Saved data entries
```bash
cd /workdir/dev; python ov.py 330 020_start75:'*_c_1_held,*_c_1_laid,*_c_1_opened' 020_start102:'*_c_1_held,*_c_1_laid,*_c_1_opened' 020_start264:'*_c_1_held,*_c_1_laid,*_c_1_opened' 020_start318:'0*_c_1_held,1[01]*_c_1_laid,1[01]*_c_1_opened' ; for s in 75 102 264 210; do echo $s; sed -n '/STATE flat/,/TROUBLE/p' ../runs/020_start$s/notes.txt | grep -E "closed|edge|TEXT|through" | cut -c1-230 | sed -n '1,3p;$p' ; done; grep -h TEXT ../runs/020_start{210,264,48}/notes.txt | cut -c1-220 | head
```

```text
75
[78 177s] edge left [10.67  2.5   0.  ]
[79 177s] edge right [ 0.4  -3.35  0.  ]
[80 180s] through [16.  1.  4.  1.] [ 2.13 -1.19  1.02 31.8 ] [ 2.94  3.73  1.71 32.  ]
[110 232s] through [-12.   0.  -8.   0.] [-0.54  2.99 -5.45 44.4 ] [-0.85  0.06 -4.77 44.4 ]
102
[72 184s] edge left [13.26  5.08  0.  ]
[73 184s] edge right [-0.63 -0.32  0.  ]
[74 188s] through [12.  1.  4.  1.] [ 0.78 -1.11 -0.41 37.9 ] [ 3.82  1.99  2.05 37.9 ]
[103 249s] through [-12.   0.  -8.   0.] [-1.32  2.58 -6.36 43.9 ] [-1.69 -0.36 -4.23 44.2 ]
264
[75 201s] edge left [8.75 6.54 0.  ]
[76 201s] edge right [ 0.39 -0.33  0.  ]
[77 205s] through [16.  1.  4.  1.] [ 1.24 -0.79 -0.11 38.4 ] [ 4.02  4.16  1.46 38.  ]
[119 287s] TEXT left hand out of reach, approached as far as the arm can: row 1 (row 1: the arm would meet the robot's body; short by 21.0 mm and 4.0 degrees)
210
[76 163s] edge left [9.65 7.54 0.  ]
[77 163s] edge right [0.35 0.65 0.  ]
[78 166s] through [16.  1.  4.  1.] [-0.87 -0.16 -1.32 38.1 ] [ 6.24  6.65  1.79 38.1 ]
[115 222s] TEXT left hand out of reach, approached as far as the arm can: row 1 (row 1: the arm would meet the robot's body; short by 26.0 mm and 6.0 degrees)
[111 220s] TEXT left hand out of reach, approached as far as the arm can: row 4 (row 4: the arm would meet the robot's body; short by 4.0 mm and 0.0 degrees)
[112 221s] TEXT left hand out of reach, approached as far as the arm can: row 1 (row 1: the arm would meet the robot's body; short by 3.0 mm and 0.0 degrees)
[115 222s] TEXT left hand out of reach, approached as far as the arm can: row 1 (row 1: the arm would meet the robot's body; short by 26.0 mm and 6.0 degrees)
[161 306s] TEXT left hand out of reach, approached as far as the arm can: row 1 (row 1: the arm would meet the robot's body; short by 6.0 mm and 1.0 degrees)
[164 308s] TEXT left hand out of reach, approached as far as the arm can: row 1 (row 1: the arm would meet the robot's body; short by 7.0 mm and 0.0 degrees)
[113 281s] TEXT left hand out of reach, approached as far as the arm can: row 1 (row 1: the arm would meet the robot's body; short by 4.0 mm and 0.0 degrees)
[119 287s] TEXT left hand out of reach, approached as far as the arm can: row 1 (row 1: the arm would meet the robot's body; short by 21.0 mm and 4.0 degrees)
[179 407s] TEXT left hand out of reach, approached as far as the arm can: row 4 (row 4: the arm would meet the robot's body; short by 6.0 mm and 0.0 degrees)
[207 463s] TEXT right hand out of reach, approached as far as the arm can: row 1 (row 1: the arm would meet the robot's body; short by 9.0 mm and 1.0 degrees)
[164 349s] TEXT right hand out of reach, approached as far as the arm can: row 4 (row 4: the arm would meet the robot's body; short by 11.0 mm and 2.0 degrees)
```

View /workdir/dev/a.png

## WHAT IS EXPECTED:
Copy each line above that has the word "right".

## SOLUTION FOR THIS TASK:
[79 177s] edge right [ 0.4  -3.35  0.  ]
[73 184s] edge right [-0.63 -0.32  0.  ]
[76 201s] edge right [ 0.39 -0.33  0.  ]
[77 163s] edge right [0.35 0.65 0.  ]
[207 463s] TEXT right hand out of reach, approached as far as the arm can: row 1 (row 1: the arm would meet the robot's body; short by 9.0 mm and 1.0 degrees)
[164 349s] TEXT right hand out of reach, approached as far as the arm can: row 4 (row 4: the arm would meet the robot's body; short by 11.0 mm and 2.0 degrees)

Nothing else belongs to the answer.